Gauss-Newton implementation for least-squares fitting of non-linear functions

Parameters:

  • p – initial value(s)

  • function – user-provided function which takes p (and additional arguments) as input

  • jac_fun – user-provided Jacobian function which takes p (and additional arguments) as input

  • args – optional arguments passed to function

  • ftol – relative change in cost function as stop condition

  • ptol – relative change in independant variables as stop condition

  • gtol – maximum gradient tolerance as stop condition

  • l – step size damping parameter

  • max_iter – maximum number of iterations

Returns:

list of results

torchimize.functions.lsq_lma(p: torch.Tensor, function: Callable, jac_function: Optional[Callable] = None, args: Union[Tuple, List] = (), ftol: float = 1e-08, ptol: float = 1e-08, gtol: float = 1e-08, tau: float = 0.001, meth: str = 'lev', rho1: float = 0.25, rho2: float = 0.75, bet: float = 2, gam: float = 3, max_iter: int = 100) List[torch.Tensor]

Levenberg-Marquardt implementation for least-squares fitting of non-linear functions

Parameters:

  • p – initial value(s)

  • function – user-provided function which takes p (and additional arguments) as input

  • jac_fun – user-provided Jacobian function which takes p (and additional arguments) as input

  • args – optional arguments passed to function

  • ftol – relative change in cost function as stop condition

  • ptol – relative change in independant variables as stop condition

  • gtol – maximum gradient tolerance as stop condition

  • tau – factor to initialize damping parameter

  • meth – method which is default ‘lev’ for Levenberg and otherwise Marquardt

  • rho1 – first gain factor threshold for damping parameter adjustment for Marquardt

  • rho2 – second gain factor threshold for damping parameter adjustment for Marquardt

  • bet – multiplier for damping parameter adjustment for Marquardt

  • gam – divisor for damping parameter adjustment for Marquardt

  • max_iter – maximum number of iterations

Returns:

list of results

torchimize.functions.lsq_gna_parallel(p: torch.Tensor, function: Callable, jac_function: Optional[Callable] = None, args: Union[Tuple, List] = (), wvec: Optional[torch.Tensor] = None, ftol: float = 1e-08, ptol: float = 1e-08, gtol: float = 1e-08, l: float = 1.0, max_iter: int = 100) List[torch.Tensor]

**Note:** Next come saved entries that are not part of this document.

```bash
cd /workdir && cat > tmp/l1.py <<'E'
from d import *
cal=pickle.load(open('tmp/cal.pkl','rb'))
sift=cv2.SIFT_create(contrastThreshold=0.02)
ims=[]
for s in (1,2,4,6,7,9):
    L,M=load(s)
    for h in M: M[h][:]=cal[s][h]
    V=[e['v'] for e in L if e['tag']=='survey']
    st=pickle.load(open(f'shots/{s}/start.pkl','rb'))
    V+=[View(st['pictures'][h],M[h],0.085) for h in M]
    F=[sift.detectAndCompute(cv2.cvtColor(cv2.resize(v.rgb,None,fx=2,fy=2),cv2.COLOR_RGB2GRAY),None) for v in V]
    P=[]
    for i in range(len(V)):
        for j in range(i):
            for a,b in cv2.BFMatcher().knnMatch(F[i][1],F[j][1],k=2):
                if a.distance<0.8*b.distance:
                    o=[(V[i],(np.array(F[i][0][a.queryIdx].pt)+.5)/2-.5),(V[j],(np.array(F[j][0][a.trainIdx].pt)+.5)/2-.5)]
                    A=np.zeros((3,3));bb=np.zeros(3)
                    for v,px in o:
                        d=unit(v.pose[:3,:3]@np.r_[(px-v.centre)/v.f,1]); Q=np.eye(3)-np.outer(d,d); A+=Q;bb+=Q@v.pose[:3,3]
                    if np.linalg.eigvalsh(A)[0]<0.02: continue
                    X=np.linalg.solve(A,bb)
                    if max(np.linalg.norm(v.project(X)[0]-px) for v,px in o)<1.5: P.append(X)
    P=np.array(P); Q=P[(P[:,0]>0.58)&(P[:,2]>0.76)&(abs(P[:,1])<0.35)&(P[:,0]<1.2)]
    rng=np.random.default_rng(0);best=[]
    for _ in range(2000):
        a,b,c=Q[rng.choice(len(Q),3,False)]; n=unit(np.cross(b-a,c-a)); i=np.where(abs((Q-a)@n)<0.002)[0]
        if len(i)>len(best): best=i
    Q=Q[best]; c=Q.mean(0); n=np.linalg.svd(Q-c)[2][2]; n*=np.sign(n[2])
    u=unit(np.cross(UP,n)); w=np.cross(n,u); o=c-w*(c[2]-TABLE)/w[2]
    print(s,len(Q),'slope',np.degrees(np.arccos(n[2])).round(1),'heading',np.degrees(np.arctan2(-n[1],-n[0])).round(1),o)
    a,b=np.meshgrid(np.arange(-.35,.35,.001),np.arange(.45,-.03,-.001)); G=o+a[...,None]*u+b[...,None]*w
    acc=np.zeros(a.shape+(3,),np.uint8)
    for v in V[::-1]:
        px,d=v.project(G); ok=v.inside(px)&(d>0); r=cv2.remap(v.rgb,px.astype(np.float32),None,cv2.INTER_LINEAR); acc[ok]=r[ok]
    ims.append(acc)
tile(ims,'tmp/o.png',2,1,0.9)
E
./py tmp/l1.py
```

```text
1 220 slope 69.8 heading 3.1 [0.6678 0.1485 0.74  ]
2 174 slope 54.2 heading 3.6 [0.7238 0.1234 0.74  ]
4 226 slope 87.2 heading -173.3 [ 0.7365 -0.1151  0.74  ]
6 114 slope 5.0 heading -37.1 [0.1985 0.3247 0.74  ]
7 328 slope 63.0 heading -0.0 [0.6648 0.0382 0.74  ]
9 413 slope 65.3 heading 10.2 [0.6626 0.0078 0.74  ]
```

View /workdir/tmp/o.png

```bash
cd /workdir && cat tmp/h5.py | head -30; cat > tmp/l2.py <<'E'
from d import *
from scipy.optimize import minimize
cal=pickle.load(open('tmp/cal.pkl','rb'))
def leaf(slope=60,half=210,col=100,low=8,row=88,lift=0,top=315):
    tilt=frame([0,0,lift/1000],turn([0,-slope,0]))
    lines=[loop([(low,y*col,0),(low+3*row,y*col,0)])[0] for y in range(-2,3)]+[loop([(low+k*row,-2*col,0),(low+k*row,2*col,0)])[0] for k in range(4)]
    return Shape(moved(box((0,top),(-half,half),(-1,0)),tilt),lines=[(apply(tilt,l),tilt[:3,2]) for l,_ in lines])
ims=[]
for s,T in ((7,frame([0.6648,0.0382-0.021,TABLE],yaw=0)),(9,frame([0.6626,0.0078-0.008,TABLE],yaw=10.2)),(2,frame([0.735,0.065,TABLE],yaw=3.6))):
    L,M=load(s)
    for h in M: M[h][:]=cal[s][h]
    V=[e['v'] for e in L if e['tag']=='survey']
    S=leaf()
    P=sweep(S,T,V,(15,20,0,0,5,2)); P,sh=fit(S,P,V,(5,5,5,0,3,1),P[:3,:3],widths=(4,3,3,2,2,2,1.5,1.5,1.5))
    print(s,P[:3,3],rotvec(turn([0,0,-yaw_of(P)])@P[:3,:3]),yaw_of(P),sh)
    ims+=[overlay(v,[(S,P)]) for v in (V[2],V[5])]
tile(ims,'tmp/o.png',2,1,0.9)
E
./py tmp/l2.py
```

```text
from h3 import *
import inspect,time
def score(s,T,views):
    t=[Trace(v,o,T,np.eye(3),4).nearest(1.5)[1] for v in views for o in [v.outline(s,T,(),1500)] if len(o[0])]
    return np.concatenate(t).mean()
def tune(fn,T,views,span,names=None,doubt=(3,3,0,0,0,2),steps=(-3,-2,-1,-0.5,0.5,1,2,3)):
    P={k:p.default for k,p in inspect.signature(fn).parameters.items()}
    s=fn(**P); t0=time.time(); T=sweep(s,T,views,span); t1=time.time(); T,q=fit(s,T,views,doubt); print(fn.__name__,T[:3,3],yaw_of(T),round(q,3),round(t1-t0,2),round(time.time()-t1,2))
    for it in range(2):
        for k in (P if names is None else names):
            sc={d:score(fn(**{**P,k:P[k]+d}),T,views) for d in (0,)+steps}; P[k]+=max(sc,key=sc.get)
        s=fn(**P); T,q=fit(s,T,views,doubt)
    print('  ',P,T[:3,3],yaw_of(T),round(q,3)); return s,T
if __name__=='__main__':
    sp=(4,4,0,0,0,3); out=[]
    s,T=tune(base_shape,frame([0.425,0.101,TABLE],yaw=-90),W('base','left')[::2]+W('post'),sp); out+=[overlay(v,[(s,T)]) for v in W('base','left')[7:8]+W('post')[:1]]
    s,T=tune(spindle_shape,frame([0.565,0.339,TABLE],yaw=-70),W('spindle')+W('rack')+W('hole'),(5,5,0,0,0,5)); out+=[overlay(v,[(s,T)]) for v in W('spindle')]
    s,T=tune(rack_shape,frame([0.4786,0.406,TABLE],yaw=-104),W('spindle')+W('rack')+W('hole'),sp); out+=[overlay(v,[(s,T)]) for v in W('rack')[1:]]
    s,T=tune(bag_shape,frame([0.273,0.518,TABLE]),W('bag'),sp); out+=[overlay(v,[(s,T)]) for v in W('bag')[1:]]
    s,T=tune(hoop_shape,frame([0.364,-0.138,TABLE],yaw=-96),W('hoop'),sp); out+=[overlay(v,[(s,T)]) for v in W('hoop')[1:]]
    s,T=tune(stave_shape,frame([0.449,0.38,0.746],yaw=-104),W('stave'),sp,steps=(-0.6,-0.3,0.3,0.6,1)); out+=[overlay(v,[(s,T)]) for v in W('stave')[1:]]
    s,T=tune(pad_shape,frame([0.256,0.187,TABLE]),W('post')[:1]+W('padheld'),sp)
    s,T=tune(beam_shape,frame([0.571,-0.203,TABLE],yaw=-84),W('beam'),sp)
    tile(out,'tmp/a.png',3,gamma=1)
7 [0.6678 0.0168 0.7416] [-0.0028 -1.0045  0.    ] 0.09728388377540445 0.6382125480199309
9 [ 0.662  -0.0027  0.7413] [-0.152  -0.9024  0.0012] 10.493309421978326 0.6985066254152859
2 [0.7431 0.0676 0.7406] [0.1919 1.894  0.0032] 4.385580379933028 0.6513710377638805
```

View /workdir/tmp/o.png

Gauss-Newton implementation for parallel least-squares fitting of non-linear functions with conditions.

Parameters:

  • p – initial value(s)

  • function – user-provided function which takes p (and additional arguments) as input

  • jac_fun – user-provided Jacobian function which takes p (and additional arguments) as input

  • args – optional arguments passed to function

  • wvec – weights vector used in reduction of multiple costs

  • ftol – relative change in cost function as stop condition

  • ptol – relative change in independant variables as stop condition

  • gtol – maximum gradient tolerance as stop condition

  • l – step size damping parameter

  • max_iter – maximum number of iterations

Returns:

list of results

torchimize.functions.lsq_gna_parallel_plain(p: torch.Tensor, function: Callable, jac_function: Callable, wvec: torch.Tensor, l: float = 1.0, max_iter: int = 100) torch.Tensor

Gauss-Newton implementation for parallel least-squares fitting of non-linear functions without conditions.

Parameters:

  • p – initial value(s)

  • function – user-provided function which takes p (and additional arguments) as input

  • jac_fun – user-provided Jacobian function which takes p (and additional arguments) as input

  • wvec – weights vector used in reduction of multiple costs

  • l – step size damping parameter

  • max_iter – maximum number of iterations

Returns:

result

torchimize.functions.lsq_lma_parallel(p: torch.Tensor, function: Callable, jac_function: Optional[Callable] = None, args: Union[Tuple, List] = (), wvec: Optional[torch.Tensor] = None, ftol: float = 1e-08, ptol: float = 1e-08, gtol: float = 1e-08, tau: float = 0.001, meth: str = 'lev', rho1: float = 0.25, rho2: float = 0.75, beta: float = 2, gama: float = 3, max_iter: int = 100) List[torch.Tensor]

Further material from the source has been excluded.